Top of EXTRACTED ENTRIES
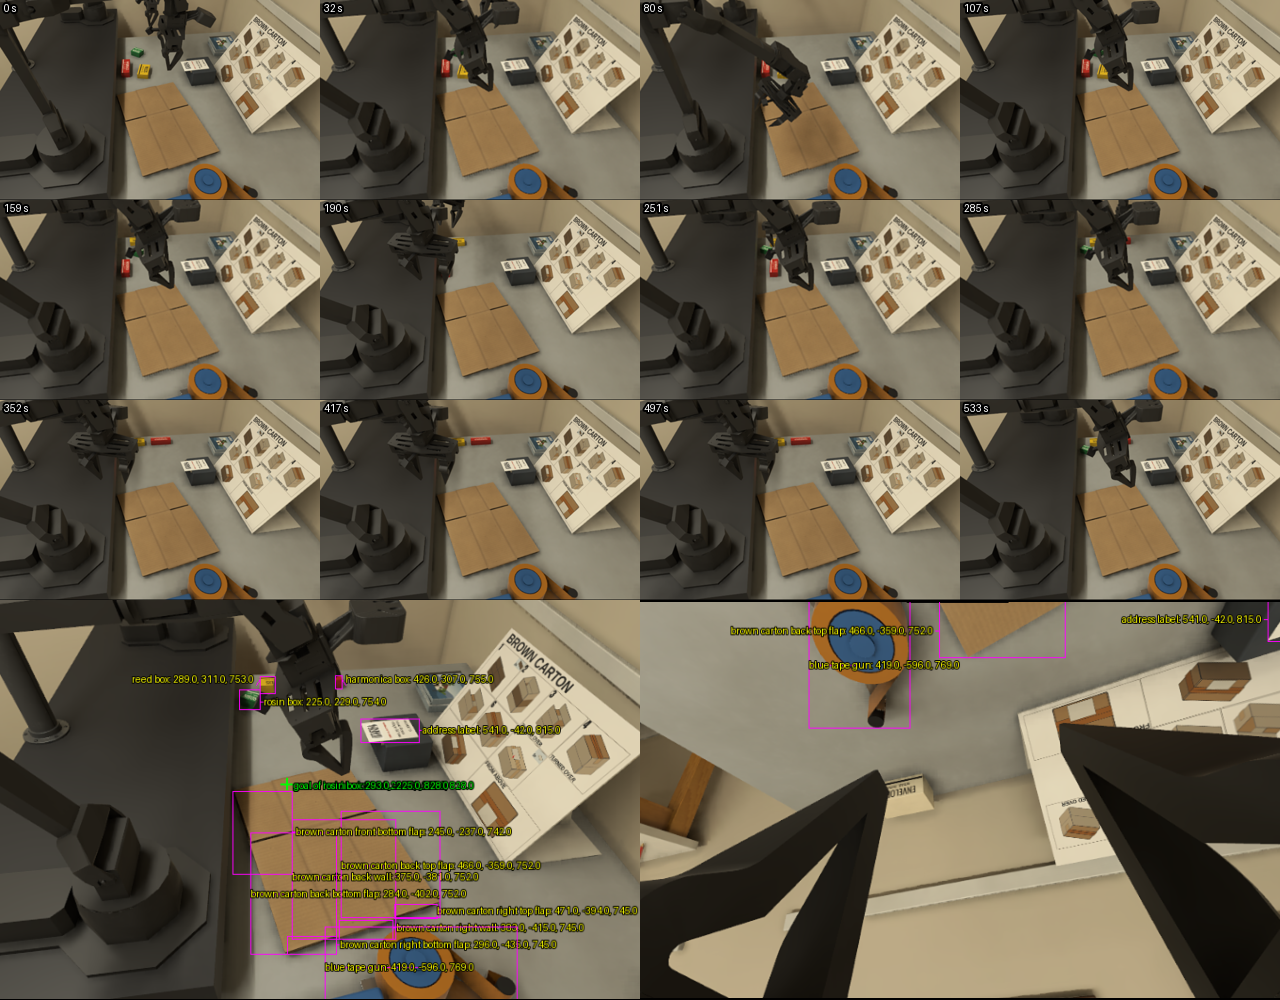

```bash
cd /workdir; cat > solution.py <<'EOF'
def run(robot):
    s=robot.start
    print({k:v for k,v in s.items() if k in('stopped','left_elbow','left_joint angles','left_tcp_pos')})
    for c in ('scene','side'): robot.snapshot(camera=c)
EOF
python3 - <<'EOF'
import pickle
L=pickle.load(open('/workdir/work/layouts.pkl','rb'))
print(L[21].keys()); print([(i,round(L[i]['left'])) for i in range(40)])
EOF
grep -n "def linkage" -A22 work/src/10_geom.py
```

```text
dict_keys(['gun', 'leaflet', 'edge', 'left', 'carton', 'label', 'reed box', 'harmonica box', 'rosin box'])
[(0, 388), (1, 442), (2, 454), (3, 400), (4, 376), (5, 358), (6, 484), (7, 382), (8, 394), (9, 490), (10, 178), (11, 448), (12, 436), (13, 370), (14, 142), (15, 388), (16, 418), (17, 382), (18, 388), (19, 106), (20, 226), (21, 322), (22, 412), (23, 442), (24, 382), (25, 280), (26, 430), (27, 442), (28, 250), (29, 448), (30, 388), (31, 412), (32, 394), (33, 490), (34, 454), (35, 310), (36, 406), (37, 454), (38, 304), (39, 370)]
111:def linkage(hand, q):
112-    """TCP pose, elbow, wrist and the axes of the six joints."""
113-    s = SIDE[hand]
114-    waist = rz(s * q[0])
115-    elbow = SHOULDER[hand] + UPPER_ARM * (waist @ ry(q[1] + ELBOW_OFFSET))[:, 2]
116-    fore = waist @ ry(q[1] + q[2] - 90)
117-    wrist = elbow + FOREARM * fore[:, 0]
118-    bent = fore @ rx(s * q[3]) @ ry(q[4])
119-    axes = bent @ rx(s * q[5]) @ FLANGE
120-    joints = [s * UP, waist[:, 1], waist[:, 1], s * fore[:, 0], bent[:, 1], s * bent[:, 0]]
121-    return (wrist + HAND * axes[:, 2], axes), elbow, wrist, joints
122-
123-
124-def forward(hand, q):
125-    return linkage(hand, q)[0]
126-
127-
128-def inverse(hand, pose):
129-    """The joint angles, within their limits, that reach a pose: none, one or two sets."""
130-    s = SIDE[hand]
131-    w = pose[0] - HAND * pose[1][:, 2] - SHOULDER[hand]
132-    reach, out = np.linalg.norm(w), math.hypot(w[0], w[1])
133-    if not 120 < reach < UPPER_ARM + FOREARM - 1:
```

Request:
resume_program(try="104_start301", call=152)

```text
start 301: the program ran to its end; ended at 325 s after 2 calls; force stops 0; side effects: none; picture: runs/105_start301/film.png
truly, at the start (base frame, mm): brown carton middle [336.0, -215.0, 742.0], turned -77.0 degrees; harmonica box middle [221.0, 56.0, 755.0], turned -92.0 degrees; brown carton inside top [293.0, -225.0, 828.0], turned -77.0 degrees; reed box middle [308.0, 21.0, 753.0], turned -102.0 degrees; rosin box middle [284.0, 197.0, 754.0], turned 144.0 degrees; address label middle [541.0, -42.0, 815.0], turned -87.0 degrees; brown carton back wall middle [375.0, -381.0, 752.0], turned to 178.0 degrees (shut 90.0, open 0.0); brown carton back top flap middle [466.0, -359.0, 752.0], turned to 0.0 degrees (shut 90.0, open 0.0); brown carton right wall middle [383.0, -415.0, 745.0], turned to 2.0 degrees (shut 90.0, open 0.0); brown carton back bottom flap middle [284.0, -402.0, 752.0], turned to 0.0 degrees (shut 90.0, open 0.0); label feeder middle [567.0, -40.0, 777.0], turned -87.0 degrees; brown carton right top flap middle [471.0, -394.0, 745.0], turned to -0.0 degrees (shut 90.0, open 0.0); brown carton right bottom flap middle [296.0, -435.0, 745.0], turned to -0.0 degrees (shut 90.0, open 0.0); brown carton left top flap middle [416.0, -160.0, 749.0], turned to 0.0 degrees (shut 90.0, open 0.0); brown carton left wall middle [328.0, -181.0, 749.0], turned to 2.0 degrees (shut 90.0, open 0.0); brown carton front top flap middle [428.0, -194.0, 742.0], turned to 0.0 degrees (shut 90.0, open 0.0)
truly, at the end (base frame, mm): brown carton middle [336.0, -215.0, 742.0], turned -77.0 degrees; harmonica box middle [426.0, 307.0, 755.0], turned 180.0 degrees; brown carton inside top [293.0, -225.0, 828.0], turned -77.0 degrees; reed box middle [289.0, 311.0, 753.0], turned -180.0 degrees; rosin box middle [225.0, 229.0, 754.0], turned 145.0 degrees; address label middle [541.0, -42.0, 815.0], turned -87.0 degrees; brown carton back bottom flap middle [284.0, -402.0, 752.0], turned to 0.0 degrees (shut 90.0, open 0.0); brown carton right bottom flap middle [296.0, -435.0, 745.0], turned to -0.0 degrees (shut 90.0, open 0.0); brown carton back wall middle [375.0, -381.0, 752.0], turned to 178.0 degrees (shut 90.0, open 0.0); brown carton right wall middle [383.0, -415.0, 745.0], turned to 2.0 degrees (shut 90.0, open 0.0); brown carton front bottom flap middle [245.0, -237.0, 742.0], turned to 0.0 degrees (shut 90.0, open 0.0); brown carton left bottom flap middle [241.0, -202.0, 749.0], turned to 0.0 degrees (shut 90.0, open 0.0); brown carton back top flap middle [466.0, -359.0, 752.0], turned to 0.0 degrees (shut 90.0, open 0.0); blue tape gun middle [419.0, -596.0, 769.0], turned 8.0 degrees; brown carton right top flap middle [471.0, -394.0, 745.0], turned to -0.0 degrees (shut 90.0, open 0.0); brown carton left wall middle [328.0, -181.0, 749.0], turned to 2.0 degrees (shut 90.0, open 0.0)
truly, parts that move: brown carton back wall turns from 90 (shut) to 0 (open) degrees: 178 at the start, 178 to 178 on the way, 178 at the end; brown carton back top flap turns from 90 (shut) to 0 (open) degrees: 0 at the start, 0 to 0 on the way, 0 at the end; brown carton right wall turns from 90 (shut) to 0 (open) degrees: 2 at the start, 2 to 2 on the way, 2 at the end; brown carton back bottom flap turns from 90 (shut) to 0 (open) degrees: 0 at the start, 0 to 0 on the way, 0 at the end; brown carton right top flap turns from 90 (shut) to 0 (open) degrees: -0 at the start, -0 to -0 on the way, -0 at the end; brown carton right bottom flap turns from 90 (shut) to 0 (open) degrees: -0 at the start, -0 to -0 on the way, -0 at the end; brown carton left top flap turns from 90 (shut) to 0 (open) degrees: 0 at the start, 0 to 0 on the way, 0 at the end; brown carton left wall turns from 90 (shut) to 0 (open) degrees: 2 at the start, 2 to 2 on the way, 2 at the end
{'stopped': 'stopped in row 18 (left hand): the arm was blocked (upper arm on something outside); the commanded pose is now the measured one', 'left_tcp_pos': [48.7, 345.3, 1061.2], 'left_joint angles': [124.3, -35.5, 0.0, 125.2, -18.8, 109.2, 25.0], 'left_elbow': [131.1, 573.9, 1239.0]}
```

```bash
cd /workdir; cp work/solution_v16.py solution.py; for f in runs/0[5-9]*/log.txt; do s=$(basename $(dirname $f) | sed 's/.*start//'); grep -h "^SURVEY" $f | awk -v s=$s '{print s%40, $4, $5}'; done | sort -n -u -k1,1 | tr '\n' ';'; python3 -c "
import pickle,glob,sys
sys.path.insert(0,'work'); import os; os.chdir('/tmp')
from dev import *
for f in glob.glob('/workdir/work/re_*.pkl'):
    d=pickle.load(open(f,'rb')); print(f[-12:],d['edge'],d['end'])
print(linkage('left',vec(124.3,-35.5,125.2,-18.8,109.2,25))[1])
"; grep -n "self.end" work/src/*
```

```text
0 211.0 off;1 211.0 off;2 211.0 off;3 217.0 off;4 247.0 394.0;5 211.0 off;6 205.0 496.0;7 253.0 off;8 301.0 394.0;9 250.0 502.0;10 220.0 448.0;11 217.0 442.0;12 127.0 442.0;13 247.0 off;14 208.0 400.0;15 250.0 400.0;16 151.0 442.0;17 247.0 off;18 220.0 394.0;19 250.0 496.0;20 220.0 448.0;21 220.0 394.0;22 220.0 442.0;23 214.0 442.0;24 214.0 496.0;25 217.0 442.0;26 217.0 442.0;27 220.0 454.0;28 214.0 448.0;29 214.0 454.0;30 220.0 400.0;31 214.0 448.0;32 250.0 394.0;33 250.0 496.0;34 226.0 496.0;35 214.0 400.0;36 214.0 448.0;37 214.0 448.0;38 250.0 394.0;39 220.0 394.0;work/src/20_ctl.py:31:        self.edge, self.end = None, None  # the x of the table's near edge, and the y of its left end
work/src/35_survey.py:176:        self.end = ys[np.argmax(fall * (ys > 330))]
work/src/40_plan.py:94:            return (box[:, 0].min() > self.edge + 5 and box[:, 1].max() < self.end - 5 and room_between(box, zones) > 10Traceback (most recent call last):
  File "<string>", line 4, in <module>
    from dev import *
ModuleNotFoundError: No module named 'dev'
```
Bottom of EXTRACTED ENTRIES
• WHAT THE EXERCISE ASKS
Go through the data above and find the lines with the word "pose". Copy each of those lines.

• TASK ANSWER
112-    """TCP pose, elbow, wrist and the axes of the six joints."""
128-def inverse(hand, pose):
129-    """The joint angles, within their limits, that reach a pose: none, one or two sets."""
131-    w = pose[0] - HAND * pose[1][:, 2] - SHOULDER[hand]
{'stopped': 'stopped in row 18 (left hand): the arm was blocked (upper arm on something outside); the commanded pose is now the measured one', 'left_tcp_pos': [48.7, 345.3, 1061.2], 'left_joint angles': [124.3, -35.5, 0.0, 125.2, -18.8, 109.2, 25.0], 'left_elbow': [131.1, 573.9, 1239.0]}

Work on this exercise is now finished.